Убитый горем герой сидит возле ее гроба «в тяжелом безмолвии. – Поднять ли мне с лица твоего гробовой покров, Анджела? – думал он. – Или не разрушать моего видения, изгладить из памяти пятьдесят лет и думать, что ты все та же Анджела, которую видел я в колыбели <…> // Нет, Анджела, нет! Я знал тебя прекрасным ангелом на земле – я слышал тебя потом, и не хочу теперь видеть… Может быть, я не узнал бы теперь тебя… До свидания, не здесь, а там, где <…> ни люди, ни судьба не властны над нами…»[1067]. В общем, перед нами довольно редкий случай того, как образ, подготовленный к появлению и уже предваренный акустическим сигналом, так, однако, и не воплотился.

Что касается гоголевской Аннунциаты, то одним из стимулов для актуализации античного идеала в ее облике могла стать, среди прочего, бегло упомянутая нами повесть Тика «Ученый», переведенная «Атенеем». Герой, погруженный в изучение классической древности, вечером, за день до своей свадьбы, увидел волшебный сон: он очутился в любимой Древней Греции, а потом в Аркадии, где навстречу ему вышла «дева в дорическом одеянии», олицетворяющая родной край[1068]. Мы еще вернемся, впрочем, к этому мотиву оживающей феминизированной Эллады, но уже в несколько ином контексте.

8. Магия

Романтизм знает и такие ситуации – отчасти памятные нам по «Бокалу» того же Тика, – когда смутное томление и предощущение уступают место целенаправленному магическому акту, совершаемому самим героем, его агентом либо недоброжелателем. Эта ворожба состоит в вызывании эротического партнера – самой его души или, вернее, эфирного тела, которое теперь словно сгущается и наполняется подобием чувственной жизни. Временами подобные действия получают демонологическую трактовку.

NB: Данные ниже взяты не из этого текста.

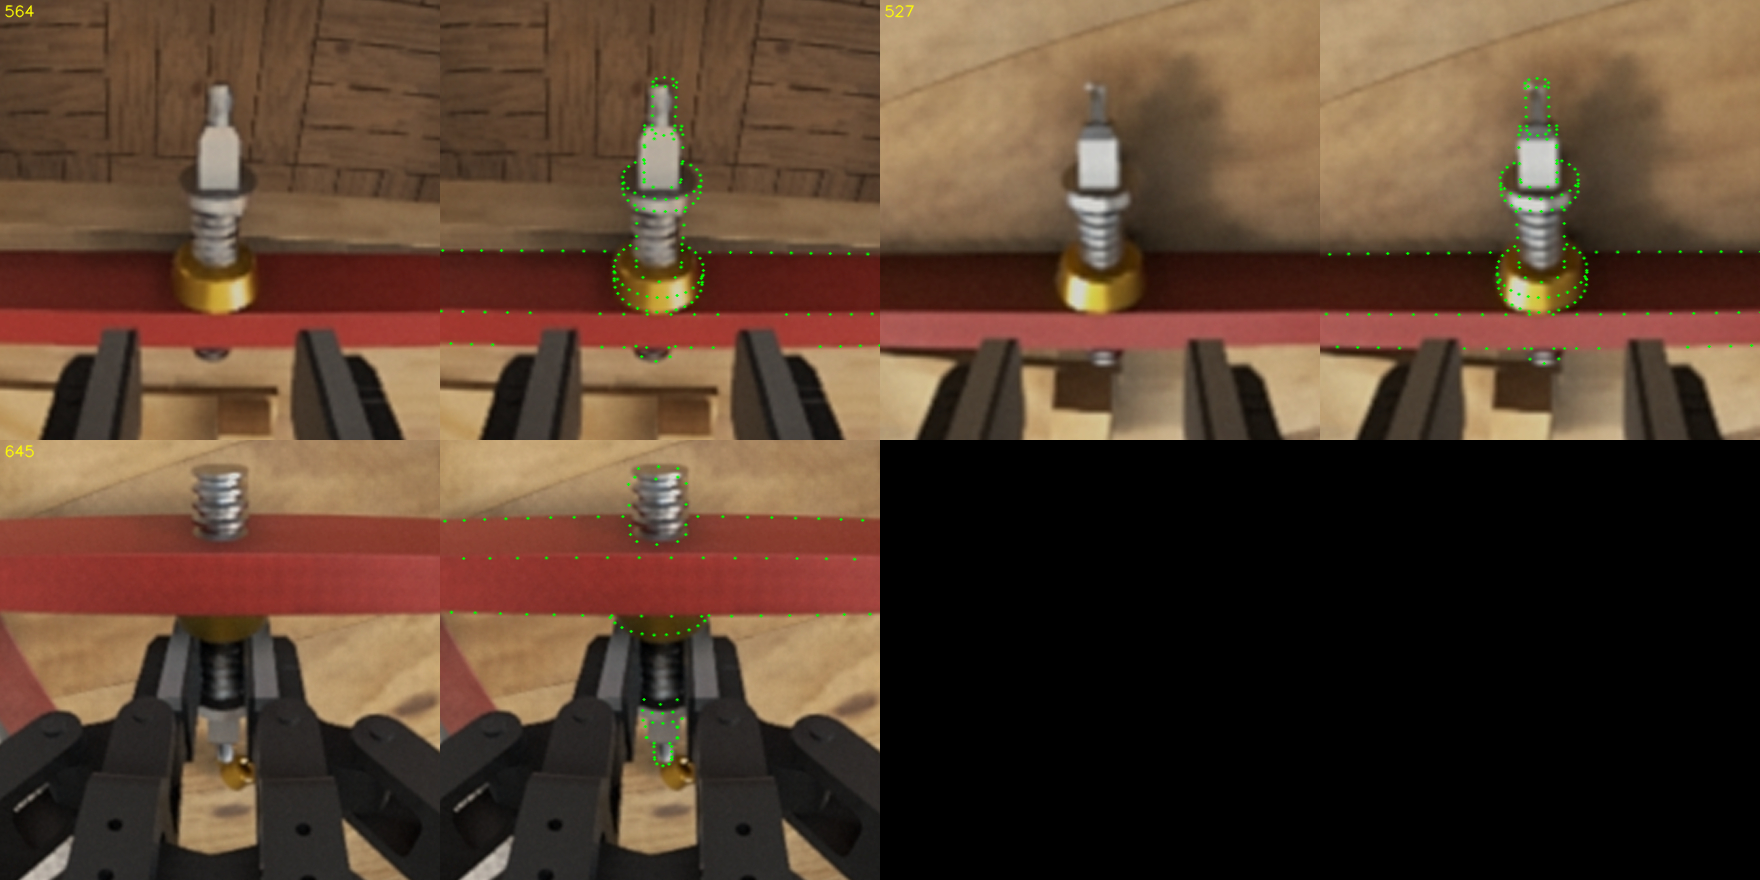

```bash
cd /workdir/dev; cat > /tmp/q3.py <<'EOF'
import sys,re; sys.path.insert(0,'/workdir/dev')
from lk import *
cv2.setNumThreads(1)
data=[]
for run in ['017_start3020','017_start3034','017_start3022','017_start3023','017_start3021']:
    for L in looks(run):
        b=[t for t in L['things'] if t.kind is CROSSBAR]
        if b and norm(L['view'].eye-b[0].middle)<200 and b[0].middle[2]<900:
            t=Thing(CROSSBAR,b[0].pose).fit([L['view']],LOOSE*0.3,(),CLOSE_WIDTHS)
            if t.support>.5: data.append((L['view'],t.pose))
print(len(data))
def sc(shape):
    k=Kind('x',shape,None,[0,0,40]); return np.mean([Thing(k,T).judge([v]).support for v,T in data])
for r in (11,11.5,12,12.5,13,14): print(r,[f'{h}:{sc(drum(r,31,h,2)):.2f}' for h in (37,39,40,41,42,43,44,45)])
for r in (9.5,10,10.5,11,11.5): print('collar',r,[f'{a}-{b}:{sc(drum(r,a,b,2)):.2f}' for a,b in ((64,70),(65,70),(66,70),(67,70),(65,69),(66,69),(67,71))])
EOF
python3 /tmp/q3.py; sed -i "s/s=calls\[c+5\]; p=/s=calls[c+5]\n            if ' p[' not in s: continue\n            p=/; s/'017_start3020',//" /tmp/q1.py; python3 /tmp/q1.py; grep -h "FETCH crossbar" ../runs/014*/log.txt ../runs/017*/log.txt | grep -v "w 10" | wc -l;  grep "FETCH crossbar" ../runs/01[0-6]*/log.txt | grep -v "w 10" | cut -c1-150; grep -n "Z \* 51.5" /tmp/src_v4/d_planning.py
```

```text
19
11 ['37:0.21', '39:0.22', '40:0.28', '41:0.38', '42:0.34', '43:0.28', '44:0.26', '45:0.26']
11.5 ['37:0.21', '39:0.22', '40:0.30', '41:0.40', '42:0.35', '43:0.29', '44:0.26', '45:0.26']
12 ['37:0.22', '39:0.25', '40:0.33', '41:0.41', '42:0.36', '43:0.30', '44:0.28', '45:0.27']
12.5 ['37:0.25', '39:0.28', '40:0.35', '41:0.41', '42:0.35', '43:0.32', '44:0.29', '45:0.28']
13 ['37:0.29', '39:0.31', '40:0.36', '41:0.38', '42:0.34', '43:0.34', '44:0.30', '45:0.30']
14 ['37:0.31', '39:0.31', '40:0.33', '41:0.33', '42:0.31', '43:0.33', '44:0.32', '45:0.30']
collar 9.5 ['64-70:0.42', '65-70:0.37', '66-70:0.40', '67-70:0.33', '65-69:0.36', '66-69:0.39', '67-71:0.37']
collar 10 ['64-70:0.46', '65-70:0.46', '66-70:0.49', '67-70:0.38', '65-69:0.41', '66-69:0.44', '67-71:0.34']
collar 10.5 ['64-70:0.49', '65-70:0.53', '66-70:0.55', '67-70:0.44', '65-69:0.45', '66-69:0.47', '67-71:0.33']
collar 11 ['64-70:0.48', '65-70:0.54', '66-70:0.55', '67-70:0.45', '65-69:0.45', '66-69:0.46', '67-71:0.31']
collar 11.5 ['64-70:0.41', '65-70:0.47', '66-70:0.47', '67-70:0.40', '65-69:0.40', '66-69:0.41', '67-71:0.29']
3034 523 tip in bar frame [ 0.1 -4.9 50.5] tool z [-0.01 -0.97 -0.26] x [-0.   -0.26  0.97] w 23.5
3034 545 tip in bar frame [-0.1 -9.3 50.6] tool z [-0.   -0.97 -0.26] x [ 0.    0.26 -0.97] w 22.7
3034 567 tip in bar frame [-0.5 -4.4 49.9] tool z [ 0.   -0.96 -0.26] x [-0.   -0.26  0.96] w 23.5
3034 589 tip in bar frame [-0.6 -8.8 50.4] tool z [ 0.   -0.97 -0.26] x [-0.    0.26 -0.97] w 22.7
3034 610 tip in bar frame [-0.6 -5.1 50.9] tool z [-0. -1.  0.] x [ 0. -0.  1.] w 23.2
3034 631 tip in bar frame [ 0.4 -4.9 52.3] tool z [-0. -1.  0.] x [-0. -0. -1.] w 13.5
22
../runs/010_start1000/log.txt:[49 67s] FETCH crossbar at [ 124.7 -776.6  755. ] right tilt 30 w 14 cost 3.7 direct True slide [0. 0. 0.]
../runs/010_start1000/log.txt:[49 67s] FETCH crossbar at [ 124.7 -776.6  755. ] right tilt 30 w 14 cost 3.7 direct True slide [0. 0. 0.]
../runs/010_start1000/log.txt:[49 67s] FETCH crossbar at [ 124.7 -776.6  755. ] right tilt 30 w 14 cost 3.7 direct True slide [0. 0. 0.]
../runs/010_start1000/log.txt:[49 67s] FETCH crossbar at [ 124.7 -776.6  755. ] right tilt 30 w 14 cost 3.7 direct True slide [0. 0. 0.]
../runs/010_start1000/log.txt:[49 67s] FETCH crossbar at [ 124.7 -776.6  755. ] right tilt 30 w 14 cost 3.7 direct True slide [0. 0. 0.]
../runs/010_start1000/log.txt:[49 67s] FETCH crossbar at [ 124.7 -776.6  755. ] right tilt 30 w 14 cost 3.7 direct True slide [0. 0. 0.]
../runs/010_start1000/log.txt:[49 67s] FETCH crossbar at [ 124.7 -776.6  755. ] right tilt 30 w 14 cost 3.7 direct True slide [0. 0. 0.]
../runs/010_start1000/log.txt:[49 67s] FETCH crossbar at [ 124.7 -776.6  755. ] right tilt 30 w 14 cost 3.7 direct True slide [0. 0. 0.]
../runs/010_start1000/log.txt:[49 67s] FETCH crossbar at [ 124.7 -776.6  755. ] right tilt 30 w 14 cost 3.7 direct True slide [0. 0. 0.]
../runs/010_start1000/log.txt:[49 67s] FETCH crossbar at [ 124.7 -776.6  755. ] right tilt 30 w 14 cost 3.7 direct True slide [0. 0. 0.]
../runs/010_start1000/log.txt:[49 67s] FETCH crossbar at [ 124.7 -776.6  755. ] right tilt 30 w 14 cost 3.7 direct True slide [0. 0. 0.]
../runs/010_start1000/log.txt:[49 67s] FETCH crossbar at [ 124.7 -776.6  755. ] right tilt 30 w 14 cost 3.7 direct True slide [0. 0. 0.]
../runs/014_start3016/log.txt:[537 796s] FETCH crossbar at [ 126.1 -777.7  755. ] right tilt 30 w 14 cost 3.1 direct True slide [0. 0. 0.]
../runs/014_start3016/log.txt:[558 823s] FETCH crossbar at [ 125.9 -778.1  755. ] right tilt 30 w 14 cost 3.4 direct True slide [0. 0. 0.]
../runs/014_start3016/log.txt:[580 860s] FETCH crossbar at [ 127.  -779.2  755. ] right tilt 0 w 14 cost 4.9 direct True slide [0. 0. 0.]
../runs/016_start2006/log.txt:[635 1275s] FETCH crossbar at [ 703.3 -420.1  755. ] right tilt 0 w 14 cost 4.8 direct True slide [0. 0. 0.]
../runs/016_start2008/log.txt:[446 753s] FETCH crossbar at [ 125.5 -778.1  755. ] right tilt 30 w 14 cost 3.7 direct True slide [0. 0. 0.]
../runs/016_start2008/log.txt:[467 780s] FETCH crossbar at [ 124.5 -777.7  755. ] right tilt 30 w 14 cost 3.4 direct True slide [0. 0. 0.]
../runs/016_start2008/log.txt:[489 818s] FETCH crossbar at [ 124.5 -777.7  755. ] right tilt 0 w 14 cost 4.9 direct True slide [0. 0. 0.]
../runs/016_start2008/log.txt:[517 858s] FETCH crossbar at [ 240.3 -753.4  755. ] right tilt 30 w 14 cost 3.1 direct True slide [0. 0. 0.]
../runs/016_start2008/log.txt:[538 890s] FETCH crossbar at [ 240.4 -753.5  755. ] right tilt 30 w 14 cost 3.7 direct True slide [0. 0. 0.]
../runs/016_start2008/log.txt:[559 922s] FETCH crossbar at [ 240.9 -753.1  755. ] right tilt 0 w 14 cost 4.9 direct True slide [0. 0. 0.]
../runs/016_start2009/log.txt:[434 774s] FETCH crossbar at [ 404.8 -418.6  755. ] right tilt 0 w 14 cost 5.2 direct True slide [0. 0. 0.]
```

Наиболее монументальный образчик эротической магии в русской романтической литературе оставил, конечно же, Гоголь в своей «Страшной мести», и именно с нее я позволю себе начать дальнейший анализ темы, чтобы перейти затем к ее генезису, аналогам и продолжению у других авторов.

Гоголевский колдун, одержимый инцестуальным вожделением, вызывает душу своей дочери Катерины. Выслеживая его, Данило, муж Катерины, видит в окне замка сцену чародейства, которая сопровождается полетом нетопырей. Тесть ходит по комнате вокруг стола:

И вдруг по всей комнате тихо разлился прозрачно-голубой свет. Только не смешавшиеся волны прежнего бледно-золотого переливались, ныряли, словно в голубом море, и тянулись слоями, будто на мраморе <…> Нетопыри залетали сильнее, вниз и вверх, взад и вперед. Голубой свет становился реже, реже, и совсем будто потухнул. И светлица осветилась уже тонким розовым светом. Казалось, с тихим звоном разливается чудный свет по всем углам, и вдруг пропал, и стала тьма. Слышался только шум, будто ветер в тихий час вечера наигрывал, кружась по водному зеркалу <…> И чудится пану Даниле, что в светлице блестит месяц, ходят звезды, неясно мелькает темно-синее небо, и холод ночного воздуха пахнул даже ему в лицо <…> И опять с чудным звоном осветилась вся светлица розовым светом <…> Звуки стали сильнее и гуще, тонкий розовый свет становился ярче, и что-то белое, как будто облако, веяло посреди хаты; и чудится пану Даниле, что облако то не облако, что то стоит женщина; только из чего она: из воздуха, что ли, выткана? Отчего же она стоит и земли не трогает и не опершись ни на что, и сквозь нее просвечивает розовый свет <…> Волосы вьются и падают по плечам ее будто светло-серый туман; губы бледно алеют, будто сквозь бело-прозрачное утреннее небо льется едва приметный алый свет зари; брови слабо темнеют… Ах! это Катерина.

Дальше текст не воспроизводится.